On Thu, 21 Oct 2021 16:03:29 GMT, Naoto Sato <[email protected]> wrote:
>> Apparently `IllegalCharsetNameException` or `IllegalArgumentException` could
>> still be thrown - so removing the `try-catch` would be a change of behaviour
>> in those cases. It all depends on whether there is a chance that these
>> exceptions could be thrown in this particular context (with these particular
>> input parameters) - which I am not able to tell - but maybe someone more
>> familiar with this code could...
>
> I first thought of swallowing all exceptions in 2-arg forName(), but decided
> not to do that. Because `IllegalArgumentException` and
> `IllegalCharsetNameException` are for the validity of the passed
> `charsetName`, like detecting `null` or invalid chars like "😱". On the other
> hand, `UnsupportedCharsetException` is for the availability which varies
> depending on the user's settings and or platform, which can be safely
> replaced with `fallback` charset.

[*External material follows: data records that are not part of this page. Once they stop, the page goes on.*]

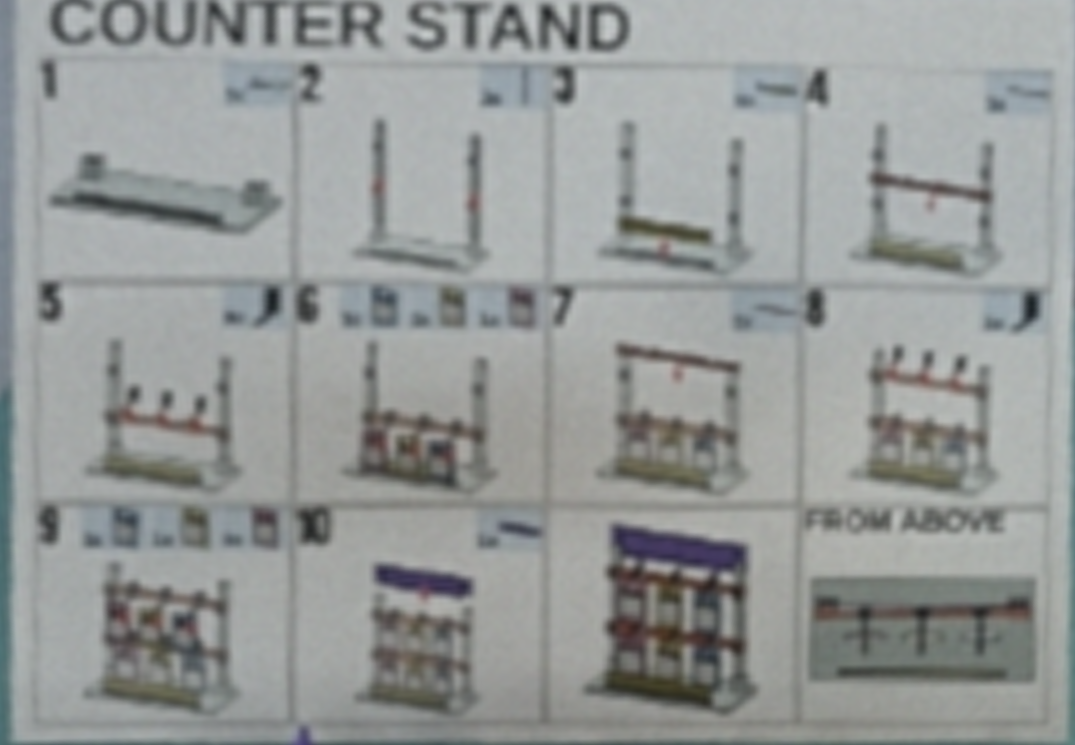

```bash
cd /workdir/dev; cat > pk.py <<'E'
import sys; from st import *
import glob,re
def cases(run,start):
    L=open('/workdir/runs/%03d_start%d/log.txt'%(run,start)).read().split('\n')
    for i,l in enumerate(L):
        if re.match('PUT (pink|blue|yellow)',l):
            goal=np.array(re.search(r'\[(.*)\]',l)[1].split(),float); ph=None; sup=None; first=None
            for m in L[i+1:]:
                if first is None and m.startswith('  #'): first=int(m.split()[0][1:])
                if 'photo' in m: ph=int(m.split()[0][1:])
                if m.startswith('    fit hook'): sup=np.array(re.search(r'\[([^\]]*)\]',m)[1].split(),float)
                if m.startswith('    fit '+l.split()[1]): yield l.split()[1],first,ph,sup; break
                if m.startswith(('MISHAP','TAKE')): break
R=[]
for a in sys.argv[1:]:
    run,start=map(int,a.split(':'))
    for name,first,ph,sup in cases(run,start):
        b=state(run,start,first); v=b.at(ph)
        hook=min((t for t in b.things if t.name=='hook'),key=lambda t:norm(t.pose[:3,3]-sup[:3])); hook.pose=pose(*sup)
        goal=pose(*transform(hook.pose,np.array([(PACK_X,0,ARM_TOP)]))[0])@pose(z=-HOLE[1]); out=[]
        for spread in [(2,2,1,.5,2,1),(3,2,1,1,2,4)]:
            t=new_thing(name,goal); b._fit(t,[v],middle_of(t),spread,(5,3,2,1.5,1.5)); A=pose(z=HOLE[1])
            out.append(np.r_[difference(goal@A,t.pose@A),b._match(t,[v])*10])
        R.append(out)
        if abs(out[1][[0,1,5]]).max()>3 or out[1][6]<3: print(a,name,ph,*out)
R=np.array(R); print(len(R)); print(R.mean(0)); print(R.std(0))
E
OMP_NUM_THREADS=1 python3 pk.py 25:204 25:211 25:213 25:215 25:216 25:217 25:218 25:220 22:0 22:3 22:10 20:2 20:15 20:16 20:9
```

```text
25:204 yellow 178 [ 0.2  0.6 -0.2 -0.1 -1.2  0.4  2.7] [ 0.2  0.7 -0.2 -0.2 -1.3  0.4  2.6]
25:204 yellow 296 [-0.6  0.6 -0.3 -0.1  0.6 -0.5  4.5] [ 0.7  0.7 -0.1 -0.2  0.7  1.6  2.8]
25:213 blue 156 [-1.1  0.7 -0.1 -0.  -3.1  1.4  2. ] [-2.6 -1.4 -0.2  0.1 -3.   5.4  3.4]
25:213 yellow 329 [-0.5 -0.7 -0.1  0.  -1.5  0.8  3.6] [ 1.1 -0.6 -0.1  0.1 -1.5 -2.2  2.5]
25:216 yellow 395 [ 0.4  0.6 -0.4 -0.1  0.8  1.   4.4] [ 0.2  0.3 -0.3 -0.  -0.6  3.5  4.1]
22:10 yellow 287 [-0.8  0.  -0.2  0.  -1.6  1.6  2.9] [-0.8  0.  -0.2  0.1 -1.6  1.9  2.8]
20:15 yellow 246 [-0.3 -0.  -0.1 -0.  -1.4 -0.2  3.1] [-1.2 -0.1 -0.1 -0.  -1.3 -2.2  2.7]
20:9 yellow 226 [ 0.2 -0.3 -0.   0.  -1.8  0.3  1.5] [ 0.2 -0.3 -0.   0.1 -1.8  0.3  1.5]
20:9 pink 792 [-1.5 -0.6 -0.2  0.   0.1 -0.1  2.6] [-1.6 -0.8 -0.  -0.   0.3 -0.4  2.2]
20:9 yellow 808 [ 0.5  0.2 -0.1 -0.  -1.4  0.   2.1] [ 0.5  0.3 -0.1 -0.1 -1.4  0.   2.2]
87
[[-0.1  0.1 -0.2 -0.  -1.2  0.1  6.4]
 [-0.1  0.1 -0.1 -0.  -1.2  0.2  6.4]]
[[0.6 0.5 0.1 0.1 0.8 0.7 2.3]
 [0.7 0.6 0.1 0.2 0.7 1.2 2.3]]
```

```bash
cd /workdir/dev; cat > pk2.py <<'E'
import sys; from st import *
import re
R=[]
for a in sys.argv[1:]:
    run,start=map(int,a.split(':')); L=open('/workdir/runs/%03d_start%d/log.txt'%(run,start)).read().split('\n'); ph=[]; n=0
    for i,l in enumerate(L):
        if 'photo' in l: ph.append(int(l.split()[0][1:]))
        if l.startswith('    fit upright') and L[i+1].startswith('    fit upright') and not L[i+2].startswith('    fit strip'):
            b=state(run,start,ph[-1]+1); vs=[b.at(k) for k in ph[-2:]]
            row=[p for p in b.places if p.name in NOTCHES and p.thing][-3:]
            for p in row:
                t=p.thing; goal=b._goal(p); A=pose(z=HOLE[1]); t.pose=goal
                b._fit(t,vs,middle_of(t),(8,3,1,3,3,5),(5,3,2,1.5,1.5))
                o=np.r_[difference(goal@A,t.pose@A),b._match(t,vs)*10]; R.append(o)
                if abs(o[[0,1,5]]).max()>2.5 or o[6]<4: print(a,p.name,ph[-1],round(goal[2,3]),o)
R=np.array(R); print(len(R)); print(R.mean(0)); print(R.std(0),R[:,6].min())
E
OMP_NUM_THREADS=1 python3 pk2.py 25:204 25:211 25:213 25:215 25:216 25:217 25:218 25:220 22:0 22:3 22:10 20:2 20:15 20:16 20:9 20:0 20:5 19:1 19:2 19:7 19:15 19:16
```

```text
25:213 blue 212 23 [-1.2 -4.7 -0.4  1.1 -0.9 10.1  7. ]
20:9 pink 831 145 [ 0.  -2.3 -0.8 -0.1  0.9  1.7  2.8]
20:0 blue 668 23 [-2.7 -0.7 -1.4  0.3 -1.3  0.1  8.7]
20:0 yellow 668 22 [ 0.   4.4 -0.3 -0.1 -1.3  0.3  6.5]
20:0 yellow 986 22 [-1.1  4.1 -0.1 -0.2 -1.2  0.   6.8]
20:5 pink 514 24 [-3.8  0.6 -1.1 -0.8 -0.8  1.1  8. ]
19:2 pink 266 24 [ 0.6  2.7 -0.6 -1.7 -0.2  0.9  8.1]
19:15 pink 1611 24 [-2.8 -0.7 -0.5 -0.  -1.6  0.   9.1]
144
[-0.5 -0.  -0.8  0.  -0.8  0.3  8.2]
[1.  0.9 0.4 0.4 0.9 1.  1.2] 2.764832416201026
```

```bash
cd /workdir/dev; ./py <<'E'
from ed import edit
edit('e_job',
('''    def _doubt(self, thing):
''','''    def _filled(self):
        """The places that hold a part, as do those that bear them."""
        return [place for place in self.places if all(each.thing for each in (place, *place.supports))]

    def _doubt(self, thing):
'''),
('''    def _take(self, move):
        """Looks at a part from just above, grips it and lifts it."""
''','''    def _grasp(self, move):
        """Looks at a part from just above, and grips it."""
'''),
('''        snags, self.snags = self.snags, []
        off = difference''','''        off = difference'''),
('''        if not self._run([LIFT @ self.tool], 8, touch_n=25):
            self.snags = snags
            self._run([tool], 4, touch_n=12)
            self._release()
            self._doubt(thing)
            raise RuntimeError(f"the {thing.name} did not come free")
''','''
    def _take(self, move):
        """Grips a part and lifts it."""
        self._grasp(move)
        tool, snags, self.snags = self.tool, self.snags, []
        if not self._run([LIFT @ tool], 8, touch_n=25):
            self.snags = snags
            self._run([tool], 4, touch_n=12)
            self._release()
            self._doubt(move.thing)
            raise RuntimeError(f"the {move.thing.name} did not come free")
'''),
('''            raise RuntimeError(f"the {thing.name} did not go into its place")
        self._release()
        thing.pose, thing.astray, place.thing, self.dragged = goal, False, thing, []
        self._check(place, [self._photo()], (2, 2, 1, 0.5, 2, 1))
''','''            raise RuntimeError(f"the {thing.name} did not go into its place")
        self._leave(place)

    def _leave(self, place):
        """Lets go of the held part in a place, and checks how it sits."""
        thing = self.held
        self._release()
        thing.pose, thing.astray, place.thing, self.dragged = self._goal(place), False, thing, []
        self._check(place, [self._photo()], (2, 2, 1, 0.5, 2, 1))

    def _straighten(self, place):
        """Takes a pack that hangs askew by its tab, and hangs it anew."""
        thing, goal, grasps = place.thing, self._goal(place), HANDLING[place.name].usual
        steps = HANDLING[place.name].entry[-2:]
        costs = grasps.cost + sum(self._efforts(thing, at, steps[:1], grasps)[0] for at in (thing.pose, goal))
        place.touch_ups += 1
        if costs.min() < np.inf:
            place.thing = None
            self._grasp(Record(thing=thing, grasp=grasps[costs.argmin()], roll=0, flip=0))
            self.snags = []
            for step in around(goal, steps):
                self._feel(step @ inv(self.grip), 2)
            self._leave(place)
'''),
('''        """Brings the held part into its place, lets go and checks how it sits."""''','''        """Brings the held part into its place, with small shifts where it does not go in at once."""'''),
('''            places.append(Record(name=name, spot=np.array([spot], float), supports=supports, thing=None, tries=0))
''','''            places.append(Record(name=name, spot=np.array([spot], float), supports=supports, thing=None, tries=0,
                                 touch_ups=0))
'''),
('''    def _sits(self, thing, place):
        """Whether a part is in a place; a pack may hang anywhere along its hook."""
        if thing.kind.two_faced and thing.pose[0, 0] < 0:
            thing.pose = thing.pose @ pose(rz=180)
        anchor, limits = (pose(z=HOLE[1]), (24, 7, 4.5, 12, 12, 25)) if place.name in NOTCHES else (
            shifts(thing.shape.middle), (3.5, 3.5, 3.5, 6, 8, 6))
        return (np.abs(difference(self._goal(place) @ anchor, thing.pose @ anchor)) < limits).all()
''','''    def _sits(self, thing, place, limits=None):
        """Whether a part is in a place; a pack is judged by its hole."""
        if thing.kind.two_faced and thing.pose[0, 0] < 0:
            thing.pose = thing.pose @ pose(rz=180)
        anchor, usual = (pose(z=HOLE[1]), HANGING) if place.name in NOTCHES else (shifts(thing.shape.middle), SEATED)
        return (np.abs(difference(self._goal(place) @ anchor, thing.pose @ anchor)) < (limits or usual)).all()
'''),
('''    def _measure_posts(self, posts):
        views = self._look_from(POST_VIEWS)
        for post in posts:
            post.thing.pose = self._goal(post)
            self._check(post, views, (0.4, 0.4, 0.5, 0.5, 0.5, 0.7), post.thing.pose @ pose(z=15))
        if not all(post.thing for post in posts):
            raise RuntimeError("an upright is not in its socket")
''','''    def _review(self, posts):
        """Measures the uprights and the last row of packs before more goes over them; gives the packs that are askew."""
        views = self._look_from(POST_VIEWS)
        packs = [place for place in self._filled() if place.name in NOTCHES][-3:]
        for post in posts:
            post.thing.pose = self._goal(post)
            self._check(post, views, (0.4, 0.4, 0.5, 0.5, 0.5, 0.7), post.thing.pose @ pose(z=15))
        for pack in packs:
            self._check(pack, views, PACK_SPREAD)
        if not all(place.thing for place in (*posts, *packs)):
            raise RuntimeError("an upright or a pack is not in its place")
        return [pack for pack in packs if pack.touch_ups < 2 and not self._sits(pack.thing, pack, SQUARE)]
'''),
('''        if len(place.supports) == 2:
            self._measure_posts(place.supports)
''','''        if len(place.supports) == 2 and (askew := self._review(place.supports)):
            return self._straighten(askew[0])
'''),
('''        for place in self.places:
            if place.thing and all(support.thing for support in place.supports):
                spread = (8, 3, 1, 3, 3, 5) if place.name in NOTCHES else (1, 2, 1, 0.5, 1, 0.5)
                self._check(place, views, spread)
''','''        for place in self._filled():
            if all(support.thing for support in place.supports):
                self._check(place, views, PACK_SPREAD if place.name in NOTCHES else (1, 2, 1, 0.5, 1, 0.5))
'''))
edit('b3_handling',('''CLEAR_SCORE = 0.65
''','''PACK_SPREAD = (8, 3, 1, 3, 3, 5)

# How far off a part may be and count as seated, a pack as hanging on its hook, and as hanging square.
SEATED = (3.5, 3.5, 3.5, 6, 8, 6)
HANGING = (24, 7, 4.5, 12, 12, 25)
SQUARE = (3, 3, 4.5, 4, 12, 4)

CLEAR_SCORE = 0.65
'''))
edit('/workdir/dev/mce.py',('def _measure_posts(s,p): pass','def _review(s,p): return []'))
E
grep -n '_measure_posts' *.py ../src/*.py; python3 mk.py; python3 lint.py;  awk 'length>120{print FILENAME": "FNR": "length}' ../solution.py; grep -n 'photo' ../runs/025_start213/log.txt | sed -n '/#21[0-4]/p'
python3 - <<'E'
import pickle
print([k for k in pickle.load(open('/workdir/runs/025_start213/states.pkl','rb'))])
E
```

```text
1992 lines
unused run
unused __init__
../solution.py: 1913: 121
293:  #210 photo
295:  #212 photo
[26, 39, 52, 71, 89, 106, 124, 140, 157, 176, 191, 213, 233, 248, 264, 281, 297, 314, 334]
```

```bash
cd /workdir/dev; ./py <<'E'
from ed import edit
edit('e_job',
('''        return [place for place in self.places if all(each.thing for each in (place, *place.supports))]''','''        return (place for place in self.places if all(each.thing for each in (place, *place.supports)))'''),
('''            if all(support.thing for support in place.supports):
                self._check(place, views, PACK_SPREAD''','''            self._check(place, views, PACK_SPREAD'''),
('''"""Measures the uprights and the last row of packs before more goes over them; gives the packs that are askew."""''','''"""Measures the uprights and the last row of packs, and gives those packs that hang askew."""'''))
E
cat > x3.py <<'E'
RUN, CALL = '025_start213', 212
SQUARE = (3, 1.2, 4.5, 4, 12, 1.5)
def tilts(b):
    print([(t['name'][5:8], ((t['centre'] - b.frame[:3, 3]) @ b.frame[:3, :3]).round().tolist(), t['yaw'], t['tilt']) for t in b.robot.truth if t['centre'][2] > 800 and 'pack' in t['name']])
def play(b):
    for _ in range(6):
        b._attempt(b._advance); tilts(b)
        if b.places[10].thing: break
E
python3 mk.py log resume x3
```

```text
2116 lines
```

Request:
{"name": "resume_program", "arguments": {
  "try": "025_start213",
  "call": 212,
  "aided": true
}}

So yes, it is not totally getting rid of
> `try-catch` but it avoids `UnsupportedCharsetException` which is only
> detectable at runtime.
Then what is the benefit, if the user will have to write such code anyway?:
try {
cs = Charset.forName(StaticProperty.nativeEncoding(), fallback);
} catch (Exception ignored) {
cs = fallback;
}
Even in the current code update it can work well w/o the second parameter.